I can forgive but i wont ever forget.
Feel like ditching all the wedding plans and getting hitched already now..
Forget about the fancy wedding and you only get married “once” thing blah blah blah..
I am so over that already .. and thinking about saving up for it and all the expenses is driving me insane.
To me being together, happy, loving each other and building a stronger bond each day is whats more important to me.
Lately i feel as though i really just want to settle down lately ..
We have been going at this relationship for almost 10 years now - Despite all the hurt and drama and seperating for a while, we have always remained close, we always remained supportive of each other and always found our back to each other. And I can’t wait to spend many many more years together!
Its like i just want my baby with me all the time, even if we have little arguments all time which is mostly because i always pick fights with him.
When i am with him cause with him i feel protected, i know he would never like to see me sad or cry and know that he wont let anyone ever hurt me emotionally ( I know he wont let anyone hurt me physically too, but thats a different story). I know he would just want to keep me happy all the time & make me stronger and think positive about life.
Maybe i am just rushing things because Its been 8 months already since the last time i have spoke or seen the ex.
Though i have forgiven him and to me still consider him as a friend. There are times when i think of him and look back and realise how much i actually still do hate him, only because of all the things he has put me through i was still the one who made the effort to be friends, i was the one who reached out to him and he acting all cool like nothing happend or it was easy to forget.

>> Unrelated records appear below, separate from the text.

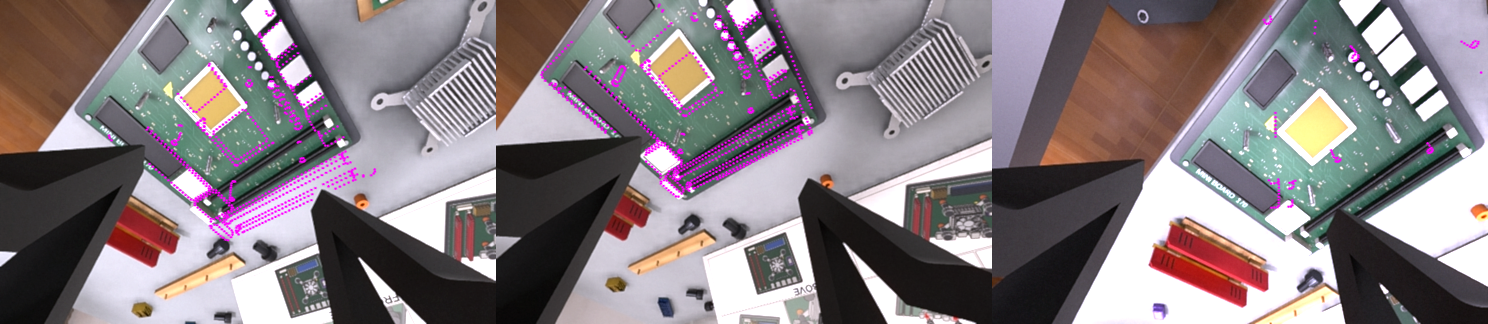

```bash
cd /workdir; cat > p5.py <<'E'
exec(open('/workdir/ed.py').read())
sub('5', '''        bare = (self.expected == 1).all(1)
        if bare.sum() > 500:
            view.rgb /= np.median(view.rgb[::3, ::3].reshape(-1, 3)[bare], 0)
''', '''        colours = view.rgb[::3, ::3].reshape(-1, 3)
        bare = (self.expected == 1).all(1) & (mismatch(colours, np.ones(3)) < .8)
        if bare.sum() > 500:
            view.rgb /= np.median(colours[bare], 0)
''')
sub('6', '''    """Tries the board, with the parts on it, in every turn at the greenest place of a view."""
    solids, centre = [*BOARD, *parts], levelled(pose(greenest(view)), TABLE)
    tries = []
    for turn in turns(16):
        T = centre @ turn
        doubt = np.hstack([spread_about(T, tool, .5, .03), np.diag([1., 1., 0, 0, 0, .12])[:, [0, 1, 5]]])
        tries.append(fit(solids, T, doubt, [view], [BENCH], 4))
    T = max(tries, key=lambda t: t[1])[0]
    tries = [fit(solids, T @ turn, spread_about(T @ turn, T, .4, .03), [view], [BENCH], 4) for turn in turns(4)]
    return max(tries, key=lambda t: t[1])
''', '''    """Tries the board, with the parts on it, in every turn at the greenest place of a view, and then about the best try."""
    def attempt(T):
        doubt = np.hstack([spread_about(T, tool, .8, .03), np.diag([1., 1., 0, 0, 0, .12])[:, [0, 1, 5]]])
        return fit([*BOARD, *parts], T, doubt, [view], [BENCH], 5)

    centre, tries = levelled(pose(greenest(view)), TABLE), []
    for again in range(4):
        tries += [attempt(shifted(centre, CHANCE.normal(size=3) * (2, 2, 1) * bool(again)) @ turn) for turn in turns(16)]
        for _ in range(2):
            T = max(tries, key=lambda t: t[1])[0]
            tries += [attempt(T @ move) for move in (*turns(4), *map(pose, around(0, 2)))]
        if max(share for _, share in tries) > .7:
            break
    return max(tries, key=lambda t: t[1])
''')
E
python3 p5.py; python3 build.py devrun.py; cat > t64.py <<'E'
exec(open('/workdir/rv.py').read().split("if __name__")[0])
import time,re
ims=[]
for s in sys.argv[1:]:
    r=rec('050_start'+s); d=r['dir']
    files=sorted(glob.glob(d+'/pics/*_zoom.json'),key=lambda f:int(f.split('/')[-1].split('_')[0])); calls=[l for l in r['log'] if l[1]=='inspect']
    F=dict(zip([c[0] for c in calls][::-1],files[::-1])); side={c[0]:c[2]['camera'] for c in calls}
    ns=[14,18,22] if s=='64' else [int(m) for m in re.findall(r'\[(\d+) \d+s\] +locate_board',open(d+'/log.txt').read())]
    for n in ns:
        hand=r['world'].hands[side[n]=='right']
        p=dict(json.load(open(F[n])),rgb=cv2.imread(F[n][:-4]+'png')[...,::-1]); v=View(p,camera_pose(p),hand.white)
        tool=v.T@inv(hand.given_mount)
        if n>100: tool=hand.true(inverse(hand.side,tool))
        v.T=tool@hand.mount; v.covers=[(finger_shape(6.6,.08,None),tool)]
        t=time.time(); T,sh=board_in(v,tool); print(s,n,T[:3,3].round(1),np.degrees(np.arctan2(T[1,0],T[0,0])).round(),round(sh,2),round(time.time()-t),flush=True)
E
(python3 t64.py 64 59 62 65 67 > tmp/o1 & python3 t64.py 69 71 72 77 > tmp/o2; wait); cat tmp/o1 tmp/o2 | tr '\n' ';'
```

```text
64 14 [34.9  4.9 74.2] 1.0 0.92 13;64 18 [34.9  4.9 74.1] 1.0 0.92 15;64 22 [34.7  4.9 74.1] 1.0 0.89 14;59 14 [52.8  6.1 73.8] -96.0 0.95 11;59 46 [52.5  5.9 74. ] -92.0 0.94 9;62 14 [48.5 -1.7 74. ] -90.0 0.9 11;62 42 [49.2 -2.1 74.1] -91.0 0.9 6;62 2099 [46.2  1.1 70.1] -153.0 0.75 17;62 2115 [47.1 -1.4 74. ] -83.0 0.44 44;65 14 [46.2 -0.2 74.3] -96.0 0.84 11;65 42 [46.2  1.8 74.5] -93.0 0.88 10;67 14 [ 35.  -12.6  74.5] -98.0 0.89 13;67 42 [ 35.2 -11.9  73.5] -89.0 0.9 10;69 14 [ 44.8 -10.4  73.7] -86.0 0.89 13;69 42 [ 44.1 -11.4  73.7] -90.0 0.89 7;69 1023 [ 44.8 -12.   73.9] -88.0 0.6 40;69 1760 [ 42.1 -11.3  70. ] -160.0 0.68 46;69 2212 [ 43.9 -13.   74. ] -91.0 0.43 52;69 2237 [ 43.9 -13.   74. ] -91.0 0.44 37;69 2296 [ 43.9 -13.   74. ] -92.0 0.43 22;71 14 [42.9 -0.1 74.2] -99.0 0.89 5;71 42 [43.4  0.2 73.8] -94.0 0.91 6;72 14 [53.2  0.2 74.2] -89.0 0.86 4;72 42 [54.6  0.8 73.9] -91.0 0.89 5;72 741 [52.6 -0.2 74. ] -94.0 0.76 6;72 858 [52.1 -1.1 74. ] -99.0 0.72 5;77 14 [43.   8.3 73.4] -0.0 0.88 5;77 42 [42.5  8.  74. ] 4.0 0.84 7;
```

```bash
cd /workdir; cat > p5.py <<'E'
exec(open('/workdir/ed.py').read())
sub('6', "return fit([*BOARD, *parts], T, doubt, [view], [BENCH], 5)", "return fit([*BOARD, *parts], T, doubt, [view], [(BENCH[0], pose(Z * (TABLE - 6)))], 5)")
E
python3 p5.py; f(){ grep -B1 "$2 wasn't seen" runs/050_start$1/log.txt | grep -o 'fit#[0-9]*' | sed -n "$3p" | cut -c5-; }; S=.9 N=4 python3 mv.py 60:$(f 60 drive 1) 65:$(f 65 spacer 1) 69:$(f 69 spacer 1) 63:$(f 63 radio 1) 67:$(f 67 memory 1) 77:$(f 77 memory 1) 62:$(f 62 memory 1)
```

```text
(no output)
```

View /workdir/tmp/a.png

But the damage that he caused is something i can never ever forget. For causing the distance between me and my family, for the endless nights where he would just keep abusing me on the phone - for calling me a liar, a slut, a person not worth loving constantly, for the times the would yell at the me and make me guilty all the time, for the nights i would be crying on the phone to him and slapping myself or punching my head in while he continued to fight with me over the line, for the nights when i felt so alone and heart broken and i would drink like crazy and addicted to medication - so i could get drowsy and fall asleep. For the times when i needed him, just a simple call or text would of made a difference but he just ignored me.
I hate him for the last time he came and saw me and he told me he would come back after work to seee me - Till this day he has never returned =(
See all these memories i can never forget and still come to haunt me ever now and then. I can say that i am in a happier stage now and i am content with my life & looking for a better future,
But at times i cant help but hurt inside, sharp stabbing pains in the heart whenever i remember him and the shit we went through - maybe i have caused my heart to much pain in the past i dont know.
and even though we are now far apart and dont communicate i feel as though he is still hurting me, he is still the reason why i cry at night or randomly at work or emotional talk with friends, the reason why my heart is sad, the reason i am weak.
and i just want it to go all away = ( because i am tiered already of feeling this way.